I wonder if the answer isn't seen in Paul's model of ministry. He always has a young apprentice with him who he is training up to eventually send elsewhere but alongside that he looks for leaders from among the churches. So he tells Titus to appoint men from the church as elders, it is the same model he and Barnabas used when returning after their first missionary journey.

The answer to the problems growth brings may not be more paid staff, it may be more teams working within a congregation. Maybe a pastoral visitation team, or a youth team, or whatever else. These are then overseen by the elders. It also has the added benefit of drawing peopel in from the fringe to be part of these teams.

It has the great benefit that it is growing leaders from within the church and growing disciples as it works.

Wednesday, 20 February 2008

A Barrier

One of the barriers to growth is that we automatically drift into a maintaining the status quo mentality. We don't mean to do it; we want to see people join the church and see those in the church mature in their faith, but we just like things the way they are. Why do we need to try it this way when it has always worked so well doing... The young tend to think this is a failing of the old, but actually its a failing of all of us - sometimes the young are most trenchant because they have always aspired to be in a certain group. We like what we like and we do not relish change. We like to feel comfortable and sometimes growth unsettles us and brings change with it.

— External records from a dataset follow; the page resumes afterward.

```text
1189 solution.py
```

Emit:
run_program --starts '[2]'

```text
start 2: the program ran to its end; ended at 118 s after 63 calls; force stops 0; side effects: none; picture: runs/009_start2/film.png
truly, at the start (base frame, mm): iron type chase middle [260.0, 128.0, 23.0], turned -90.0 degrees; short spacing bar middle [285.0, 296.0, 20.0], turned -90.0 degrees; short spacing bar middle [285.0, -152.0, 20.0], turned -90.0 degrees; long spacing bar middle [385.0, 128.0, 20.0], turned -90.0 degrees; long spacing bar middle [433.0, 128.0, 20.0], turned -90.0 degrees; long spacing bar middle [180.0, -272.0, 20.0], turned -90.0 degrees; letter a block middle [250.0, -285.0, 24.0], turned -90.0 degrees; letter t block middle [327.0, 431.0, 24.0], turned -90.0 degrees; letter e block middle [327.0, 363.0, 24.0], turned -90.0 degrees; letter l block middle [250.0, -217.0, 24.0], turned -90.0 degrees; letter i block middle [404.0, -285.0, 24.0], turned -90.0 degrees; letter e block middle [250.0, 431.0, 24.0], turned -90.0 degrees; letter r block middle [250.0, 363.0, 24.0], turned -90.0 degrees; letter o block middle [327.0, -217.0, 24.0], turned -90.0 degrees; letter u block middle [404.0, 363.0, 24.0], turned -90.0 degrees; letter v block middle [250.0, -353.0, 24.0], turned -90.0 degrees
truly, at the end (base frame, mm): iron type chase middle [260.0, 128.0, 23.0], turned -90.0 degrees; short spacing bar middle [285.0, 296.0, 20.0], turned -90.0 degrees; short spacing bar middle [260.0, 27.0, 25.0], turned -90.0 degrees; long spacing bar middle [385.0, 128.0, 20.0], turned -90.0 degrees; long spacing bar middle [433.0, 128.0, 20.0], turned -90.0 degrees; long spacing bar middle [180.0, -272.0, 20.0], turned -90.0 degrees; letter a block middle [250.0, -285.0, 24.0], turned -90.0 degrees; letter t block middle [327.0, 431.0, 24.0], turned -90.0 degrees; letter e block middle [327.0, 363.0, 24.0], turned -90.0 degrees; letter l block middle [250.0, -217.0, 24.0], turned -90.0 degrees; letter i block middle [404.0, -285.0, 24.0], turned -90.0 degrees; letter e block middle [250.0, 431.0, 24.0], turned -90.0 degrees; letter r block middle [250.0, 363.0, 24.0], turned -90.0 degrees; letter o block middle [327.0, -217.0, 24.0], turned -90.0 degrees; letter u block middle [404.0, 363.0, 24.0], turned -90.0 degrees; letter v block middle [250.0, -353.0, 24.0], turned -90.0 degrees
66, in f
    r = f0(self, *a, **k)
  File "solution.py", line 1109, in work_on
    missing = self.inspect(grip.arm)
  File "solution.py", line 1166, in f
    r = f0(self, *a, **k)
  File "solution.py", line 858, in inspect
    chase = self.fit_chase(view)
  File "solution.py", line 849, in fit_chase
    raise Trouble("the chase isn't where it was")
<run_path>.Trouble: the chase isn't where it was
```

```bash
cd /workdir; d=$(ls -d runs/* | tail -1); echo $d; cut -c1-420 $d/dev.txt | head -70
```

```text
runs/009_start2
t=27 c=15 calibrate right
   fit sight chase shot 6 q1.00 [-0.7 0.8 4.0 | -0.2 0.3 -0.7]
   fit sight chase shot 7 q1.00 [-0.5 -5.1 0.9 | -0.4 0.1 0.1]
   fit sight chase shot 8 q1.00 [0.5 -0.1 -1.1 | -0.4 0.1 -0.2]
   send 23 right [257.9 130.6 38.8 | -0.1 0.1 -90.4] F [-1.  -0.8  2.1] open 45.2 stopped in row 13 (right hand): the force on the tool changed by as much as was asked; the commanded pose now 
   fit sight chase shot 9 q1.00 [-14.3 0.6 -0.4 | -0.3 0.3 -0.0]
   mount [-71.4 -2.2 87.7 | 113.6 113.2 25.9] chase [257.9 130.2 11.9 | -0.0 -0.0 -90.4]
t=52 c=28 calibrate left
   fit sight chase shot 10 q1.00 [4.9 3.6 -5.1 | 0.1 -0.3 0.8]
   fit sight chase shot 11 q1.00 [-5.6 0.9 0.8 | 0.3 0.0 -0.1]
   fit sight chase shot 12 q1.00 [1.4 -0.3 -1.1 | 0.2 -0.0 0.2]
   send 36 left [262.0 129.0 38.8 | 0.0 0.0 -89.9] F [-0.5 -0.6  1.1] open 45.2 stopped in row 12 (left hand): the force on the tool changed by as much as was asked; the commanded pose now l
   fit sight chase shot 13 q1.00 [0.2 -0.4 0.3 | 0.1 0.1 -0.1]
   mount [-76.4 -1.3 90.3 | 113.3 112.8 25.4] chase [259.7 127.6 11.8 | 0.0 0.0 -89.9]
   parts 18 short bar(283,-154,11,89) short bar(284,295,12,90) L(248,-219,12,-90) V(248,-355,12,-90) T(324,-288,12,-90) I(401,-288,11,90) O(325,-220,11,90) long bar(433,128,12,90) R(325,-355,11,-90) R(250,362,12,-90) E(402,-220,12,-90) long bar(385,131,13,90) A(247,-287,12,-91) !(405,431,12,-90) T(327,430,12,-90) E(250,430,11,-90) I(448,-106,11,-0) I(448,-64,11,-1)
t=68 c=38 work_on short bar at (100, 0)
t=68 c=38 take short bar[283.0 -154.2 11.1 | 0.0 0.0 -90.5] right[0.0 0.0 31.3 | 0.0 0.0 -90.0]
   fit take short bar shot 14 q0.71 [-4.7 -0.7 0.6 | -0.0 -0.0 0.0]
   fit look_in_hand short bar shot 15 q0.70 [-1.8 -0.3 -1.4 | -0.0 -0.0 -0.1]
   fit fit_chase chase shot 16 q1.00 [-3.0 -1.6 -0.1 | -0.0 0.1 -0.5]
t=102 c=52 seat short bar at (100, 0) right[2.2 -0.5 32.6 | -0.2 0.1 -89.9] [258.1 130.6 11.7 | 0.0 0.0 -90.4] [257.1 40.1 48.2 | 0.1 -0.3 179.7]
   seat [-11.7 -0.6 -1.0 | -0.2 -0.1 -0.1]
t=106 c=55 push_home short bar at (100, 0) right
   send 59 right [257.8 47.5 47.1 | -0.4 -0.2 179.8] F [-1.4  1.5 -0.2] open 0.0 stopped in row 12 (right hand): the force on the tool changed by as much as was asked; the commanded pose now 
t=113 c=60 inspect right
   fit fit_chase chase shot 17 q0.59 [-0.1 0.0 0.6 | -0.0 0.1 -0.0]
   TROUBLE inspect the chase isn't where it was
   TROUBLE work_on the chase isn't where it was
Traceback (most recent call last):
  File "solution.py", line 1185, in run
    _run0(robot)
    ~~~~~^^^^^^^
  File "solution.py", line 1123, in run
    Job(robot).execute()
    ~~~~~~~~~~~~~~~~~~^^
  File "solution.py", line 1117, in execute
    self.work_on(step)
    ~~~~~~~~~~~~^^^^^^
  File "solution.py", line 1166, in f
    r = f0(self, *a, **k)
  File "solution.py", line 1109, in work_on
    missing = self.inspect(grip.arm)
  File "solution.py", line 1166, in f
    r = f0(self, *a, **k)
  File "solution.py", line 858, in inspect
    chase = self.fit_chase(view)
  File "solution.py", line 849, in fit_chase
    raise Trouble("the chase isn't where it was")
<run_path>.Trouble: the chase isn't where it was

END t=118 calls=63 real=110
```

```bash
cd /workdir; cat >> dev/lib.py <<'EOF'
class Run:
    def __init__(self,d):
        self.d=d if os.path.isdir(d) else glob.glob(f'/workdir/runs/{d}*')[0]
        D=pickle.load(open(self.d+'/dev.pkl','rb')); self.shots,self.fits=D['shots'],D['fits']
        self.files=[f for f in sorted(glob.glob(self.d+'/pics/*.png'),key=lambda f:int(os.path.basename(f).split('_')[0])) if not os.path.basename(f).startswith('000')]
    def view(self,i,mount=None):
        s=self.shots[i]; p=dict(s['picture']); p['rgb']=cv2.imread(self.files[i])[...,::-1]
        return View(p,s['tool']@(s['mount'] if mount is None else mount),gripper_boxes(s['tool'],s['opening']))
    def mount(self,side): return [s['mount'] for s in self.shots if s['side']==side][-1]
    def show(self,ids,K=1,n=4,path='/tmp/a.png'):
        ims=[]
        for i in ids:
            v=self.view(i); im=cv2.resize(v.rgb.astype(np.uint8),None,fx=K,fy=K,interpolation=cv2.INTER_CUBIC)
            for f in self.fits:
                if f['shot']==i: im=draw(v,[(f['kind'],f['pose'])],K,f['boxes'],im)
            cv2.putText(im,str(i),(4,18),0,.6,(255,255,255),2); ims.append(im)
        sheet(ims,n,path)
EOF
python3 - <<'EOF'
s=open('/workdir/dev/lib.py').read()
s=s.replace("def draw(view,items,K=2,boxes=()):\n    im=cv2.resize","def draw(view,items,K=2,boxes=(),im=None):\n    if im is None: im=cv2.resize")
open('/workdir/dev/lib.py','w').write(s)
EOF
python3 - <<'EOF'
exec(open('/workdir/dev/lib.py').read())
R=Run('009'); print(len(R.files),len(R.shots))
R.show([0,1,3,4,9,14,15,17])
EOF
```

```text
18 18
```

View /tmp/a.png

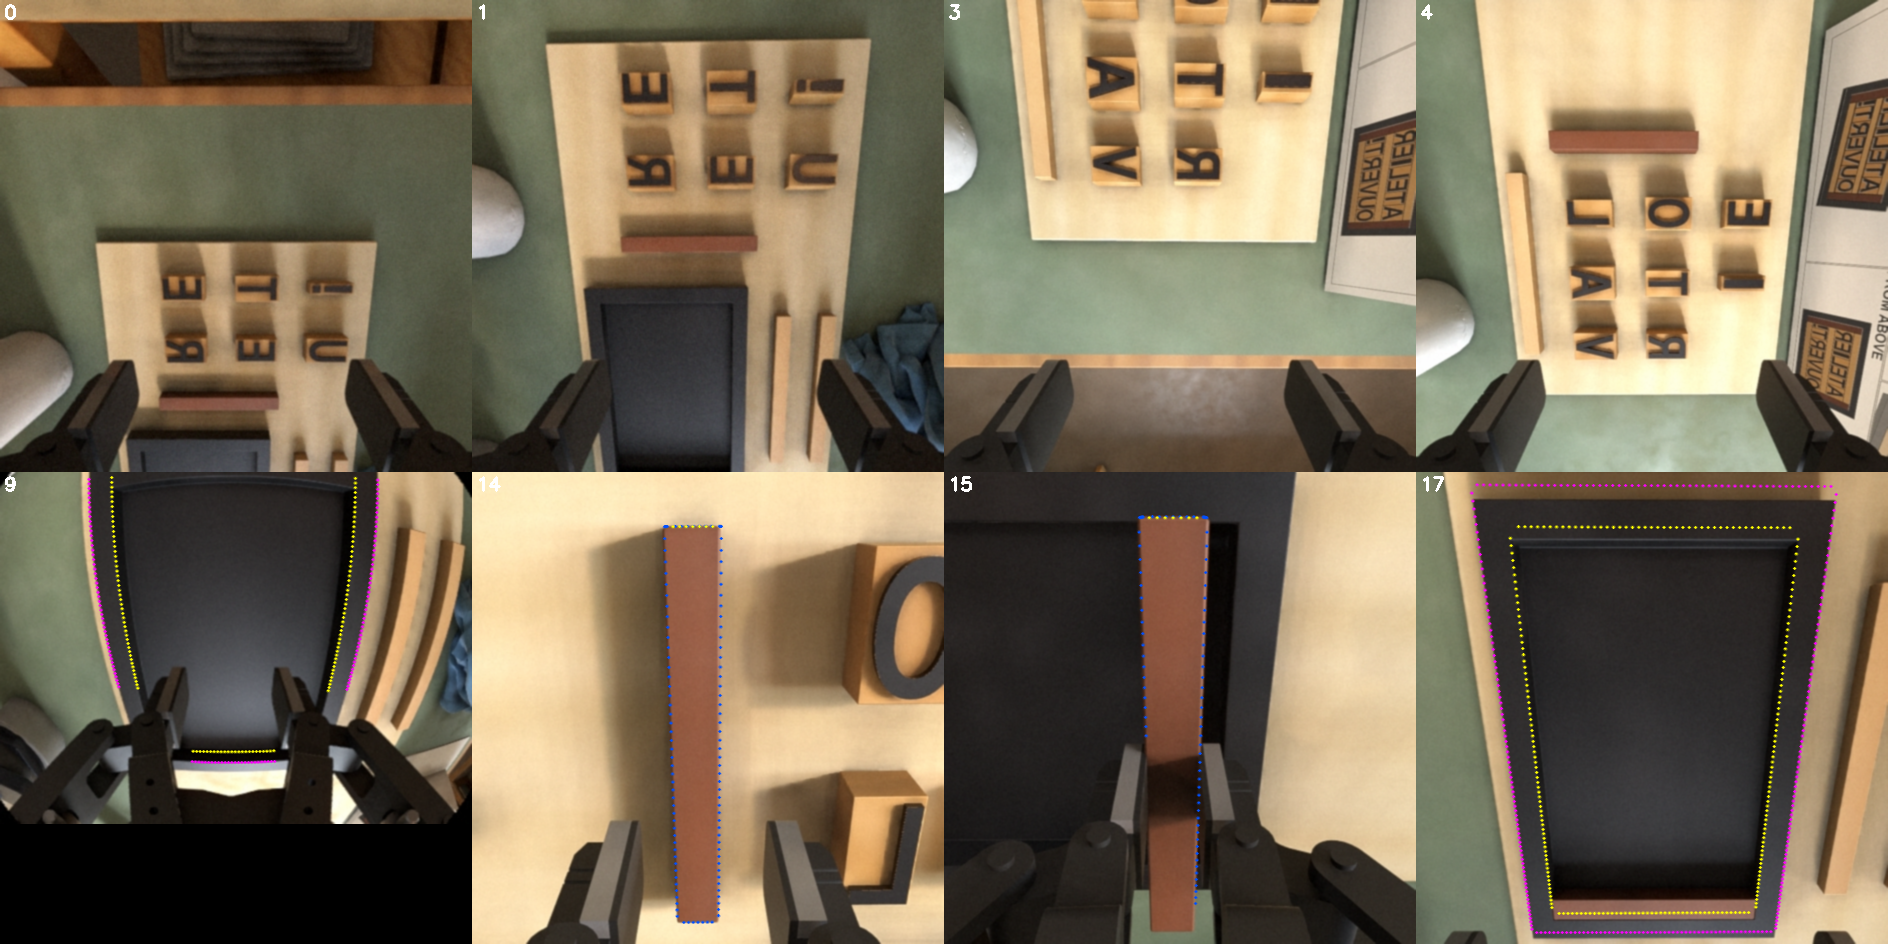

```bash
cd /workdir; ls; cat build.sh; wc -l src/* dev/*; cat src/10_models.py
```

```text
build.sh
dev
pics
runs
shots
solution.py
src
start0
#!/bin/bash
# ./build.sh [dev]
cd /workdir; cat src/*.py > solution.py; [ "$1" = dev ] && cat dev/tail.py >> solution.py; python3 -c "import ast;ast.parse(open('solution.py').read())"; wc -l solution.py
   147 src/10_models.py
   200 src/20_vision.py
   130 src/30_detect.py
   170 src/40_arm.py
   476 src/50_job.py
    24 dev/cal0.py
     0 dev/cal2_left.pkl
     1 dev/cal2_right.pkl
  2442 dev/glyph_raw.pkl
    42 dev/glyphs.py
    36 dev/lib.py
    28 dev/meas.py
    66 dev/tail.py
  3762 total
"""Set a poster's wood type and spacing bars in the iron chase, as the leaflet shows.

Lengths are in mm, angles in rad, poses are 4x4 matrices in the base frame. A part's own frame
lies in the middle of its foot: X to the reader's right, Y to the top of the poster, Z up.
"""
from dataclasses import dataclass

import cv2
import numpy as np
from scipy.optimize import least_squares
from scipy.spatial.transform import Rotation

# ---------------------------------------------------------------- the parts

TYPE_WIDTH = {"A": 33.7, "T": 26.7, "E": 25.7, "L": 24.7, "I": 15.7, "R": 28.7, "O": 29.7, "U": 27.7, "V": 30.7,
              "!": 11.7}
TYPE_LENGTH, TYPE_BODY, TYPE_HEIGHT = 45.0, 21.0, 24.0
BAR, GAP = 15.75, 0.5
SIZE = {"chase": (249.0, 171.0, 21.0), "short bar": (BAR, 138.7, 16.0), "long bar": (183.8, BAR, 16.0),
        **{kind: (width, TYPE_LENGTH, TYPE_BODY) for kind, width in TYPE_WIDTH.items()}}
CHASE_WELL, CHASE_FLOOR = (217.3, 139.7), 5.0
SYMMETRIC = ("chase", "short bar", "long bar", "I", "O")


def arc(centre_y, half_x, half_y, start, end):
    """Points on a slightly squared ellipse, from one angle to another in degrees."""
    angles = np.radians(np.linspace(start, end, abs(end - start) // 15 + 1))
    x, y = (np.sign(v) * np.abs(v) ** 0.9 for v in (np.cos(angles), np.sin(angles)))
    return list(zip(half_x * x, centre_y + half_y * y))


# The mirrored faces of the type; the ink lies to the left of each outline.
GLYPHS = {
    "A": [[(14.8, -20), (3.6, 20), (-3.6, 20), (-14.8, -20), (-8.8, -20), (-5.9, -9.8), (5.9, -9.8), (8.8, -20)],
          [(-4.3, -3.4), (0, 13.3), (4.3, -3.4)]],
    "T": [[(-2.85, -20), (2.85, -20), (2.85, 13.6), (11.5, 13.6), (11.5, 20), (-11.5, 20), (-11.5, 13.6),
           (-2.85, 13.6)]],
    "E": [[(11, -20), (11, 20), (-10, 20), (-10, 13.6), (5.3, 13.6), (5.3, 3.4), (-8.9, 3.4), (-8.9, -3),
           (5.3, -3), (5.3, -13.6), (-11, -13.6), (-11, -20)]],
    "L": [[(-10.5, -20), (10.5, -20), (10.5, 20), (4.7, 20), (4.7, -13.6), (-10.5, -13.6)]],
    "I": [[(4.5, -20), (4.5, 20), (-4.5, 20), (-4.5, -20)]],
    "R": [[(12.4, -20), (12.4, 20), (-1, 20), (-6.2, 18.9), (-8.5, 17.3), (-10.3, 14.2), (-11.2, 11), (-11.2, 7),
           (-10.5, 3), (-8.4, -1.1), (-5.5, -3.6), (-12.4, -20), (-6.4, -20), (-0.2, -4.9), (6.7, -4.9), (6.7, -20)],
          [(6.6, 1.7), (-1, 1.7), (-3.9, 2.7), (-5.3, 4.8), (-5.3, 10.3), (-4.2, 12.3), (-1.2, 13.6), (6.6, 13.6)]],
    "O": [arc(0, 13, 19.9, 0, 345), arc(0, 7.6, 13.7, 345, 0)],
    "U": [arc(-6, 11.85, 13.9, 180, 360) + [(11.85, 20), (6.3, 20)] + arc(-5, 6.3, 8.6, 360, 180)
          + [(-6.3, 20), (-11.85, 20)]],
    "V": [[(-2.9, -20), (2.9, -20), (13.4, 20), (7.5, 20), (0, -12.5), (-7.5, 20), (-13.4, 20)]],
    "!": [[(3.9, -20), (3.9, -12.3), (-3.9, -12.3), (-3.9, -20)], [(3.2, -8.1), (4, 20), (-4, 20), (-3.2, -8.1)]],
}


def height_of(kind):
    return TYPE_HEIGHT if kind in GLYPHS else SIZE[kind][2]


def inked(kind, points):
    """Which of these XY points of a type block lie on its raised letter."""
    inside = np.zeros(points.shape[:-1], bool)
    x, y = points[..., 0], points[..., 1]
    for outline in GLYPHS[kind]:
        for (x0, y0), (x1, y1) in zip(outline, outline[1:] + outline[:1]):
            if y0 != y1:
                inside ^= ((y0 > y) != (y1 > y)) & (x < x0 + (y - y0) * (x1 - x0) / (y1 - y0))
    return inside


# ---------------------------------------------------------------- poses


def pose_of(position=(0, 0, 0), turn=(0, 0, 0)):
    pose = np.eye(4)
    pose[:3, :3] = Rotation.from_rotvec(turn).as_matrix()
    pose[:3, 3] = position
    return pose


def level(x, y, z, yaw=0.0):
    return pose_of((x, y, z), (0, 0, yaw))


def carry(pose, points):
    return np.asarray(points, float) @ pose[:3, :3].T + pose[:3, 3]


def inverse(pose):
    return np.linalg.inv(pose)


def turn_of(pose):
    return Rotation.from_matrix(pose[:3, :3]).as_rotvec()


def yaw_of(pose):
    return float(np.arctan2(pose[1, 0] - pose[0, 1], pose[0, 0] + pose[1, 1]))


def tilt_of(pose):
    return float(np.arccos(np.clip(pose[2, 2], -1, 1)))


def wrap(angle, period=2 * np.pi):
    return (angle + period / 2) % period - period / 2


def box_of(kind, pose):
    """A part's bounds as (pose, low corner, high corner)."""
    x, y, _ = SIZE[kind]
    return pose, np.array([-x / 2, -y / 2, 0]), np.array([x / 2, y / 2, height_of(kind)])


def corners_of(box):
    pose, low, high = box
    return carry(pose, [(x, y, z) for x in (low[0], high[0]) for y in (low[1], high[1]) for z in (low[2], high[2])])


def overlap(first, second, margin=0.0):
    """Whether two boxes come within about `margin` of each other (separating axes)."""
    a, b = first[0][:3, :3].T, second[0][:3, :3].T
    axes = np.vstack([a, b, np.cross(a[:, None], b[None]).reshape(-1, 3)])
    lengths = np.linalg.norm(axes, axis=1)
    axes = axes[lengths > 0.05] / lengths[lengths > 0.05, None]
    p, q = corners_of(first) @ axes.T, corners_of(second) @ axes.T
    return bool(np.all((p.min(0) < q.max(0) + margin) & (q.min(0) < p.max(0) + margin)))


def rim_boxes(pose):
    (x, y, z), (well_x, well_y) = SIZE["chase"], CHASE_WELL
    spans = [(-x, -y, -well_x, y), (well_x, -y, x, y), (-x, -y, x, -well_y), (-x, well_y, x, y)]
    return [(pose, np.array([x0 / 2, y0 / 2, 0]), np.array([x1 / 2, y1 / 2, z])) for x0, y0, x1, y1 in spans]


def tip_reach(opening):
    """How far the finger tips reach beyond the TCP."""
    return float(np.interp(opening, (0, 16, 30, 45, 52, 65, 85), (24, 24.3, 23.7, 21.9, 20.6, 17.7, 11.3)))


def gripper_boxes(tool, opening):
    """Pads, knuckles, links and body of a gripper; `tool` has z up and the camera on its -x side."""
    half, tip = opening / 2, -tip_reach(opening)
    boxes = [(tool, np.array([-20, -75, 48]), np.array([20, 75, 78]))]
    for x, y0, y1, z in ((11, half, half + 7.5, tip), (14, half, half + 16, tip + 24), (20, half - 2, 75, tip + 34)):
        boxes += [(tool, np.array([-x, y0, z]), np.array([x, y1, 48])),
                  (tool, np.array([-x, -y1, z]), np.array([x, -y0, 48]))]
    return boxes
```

Say you are in a church of about 40 people, you will know everybody by name and the church is built on those relationships. What happens when 10 new people join? It's great the growth we have prayed for is realised, but what if those ten have different ideas and ways of doing things? What about the changes in dynamics it brings, will I know everyone in the same way, will it alter existing relationships?

What about the additional pressure it puts on the church leaders meaning they spend less time with those who were there originally? All these are consequences of growth, and I am not saying growth is a bad thing, but that our attitudes can be a barrier to growth.

We need to be prepared to pray for and welcome growth both as a result of mission and maturity and the changes that it brings.

Tuesday, 19 February 2008

Barriers to growth

A Christian organisation used to have the twin goals of mission and maturity. It was so memorable that even now, ten years on, I can still tell you what its goals were and explain what it meant by them. They are thoroughly biblical goals for the individual believer but also for the church. We want to see people individually and collectively (I'm not sure you can do one without the other - we grow individually as we grow collectively) in their discipleship. As they do so they naturally live lives and speak words that are not just missionary, but missional (a life saturated with the breaking news about Jesus).

But what is it that stops this happening? I guess there are a number of things, but what about at an organisational level in the church?

In Acts we see the fledglingly church and it grows phenomenally in the early chapters. As a result of its growth it encounters the threats of external persecution, internal corruption (ch5) and in chapter 6, perhaps the most subtle, logistics. The result is grumbling as some of the widows complain about being overlooked in the distribution of food.

It is a logistical problem but it threatens to decimate the missional living of this new community, of God's new community. Why? Because it will stop the growth, it will blunt the gospel edge, it will distract the Apostle from prayer and preaching.

Do we face similar barriers? What are they?